Pourtant, l’un comme l’autre font l’objet de suspicions. Pour Derain, on sait que c’est son évolution ultérieure qui a fait problème. D’abord son « retour à l’ordre », après 1920, qui lui a fait se renier (ou se sentir impuissant : « Comment peindre après tout ce que nous avons vécu ? ») et se rendre aux Maîtres dont il s’était d’abord éloigné et qui l’ont conduit à une production beaucoup moins dérangeante que celle de ses premiers chefs d’œuvre. Puis, devenu une sorte d’icône, « plus grand peintre français vivant » (André Lhote, 1920), ce qui lui a nui, il participe, peut-être contraint, au malencontreux « voyage à Berlin » des artistes, en 1941, et en acquis l’opprobre pour longtemps : de son vivant et ensuite. Pour Gauguin, l’abandon (la répudiation ?) de sa famille au Danemark, patrie de sa femme, puis la fréquentation de très jeunes filles et jeunes gens à Tahiti et aux Marquises, dans la dernière partie de sa vie (1891-93, 1895-1903), posent la question de l’exploitation colonialiste. Cette accusation est ainsi portée contre une sorte de prédateur plus ou moins conscient, que libèrent les mœurs du pays où il mène une existence d’ailleurs modeste, hostile au clergé et aux fonctionnaires, mais qui peut aujourd’hui paraître scandaleuse.

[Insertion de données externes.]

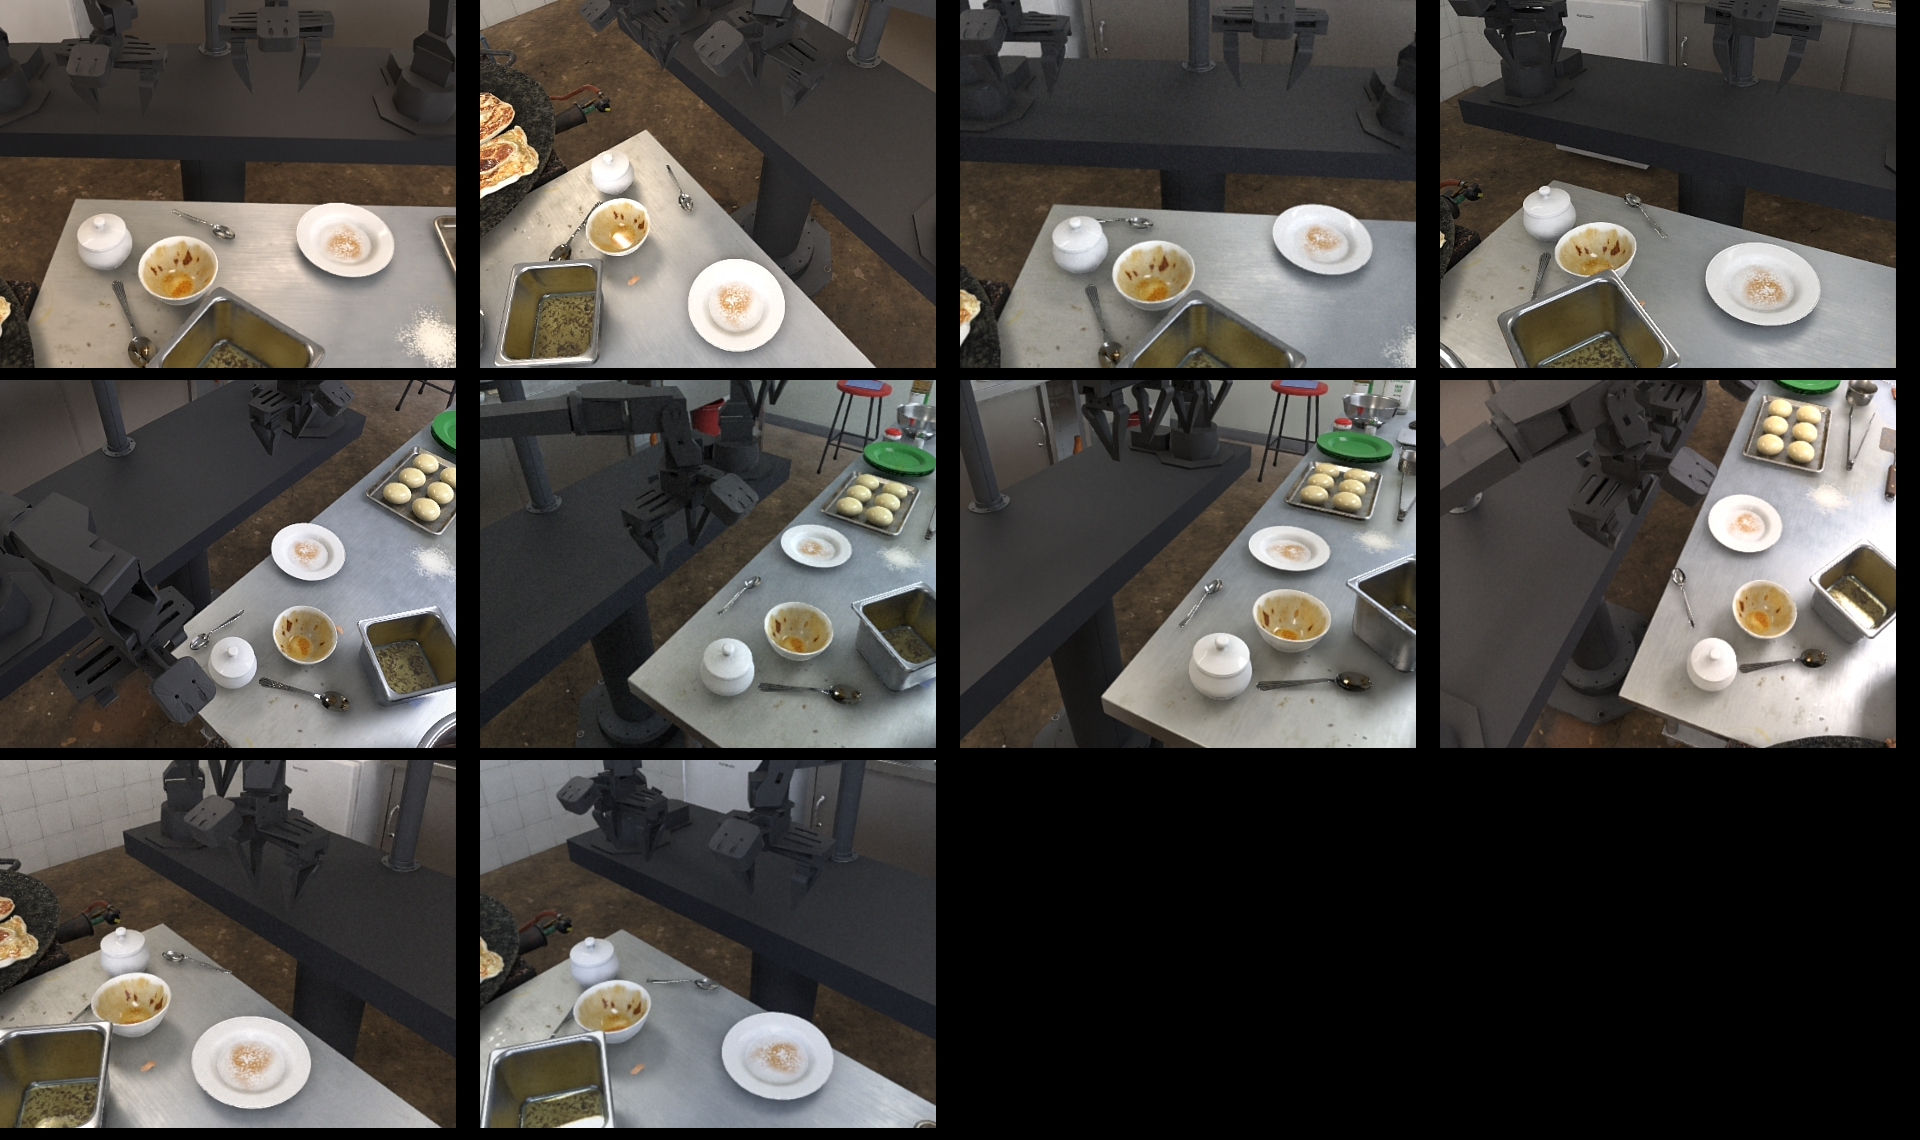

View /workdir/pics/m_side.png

Dans les deux cas, les expositions n’insistent pas sur ces aspects controversés des deux artistes. En ce qui concerne Derain, l’éclatement d’une personnalité très cultivée, curieuse, créatrice, apparaît avec un éclat fascinant, reconnu par Gertrude Stein qui en fait, plus tard, « le Christophe Colomb de l’art moderne » (mais elle critique son incapacité à poursuivre dans les voies inédites qu’il a inventées), ou le jeune André Breton qui obtient de lui deux gravures pour Mont de piété (1919) et lui reconnaît la qualité de peintre « du trouble moderne ». Doué, audacieux, tel il apparaît dès ses premiers dessins des années 1900 et suivantes, telle apparaît aussi son utilisation de la photographie. Le Bal à Suresnes, grande huile de 1903, qui met en scène un petit militaire tout concentré dansant avec une grande femme raide, est un exemple amusant et dérangeant (on peut voir la photographie, sa mise au carreau, et le tableau, venu de Saint-Louis, Missouri). Puis des événements novateurs se font jour : l’amitié avec un Vlaminck, alors lui aussi très révolutionnaire, qui conduit au fauvisme, à une représentation du paysage, à Chatou notamment, sur les bords de la Seine, au Pecq, des arbres noués et colorés selon la vision de l’artiste, comme on n’a jamais eu l’audace de la faire. Les rencontres et les lieux, l’effet de leur lumière, se diversifient avec Matisse, lui-même portraituré de façon inattendue (toiles de Nice, de la Tate à Londres, 1905), les paysages de Collioure, de l’Estaque, plus tard de Londres où il a été envoyé par Vollard en 1906-07, et d’où il revient avec des peintures qui se différencient de celles de Monet par leur stylisation, leur force et leur diversité (Hyde Park, Quais de la Tamise, divers Ponts, Big Ben …), jusqu’à l’éclosion pure, abstraite, des couleurs (Effets de soleil sur l’eau à Londres). Le rassemblement de ces toiles – dont plusieurs avait été présentées à la rétrospective Derain de 1994 au Musée d’Art Moderne de la Ville de Paris – convainc du talent immense du peintre.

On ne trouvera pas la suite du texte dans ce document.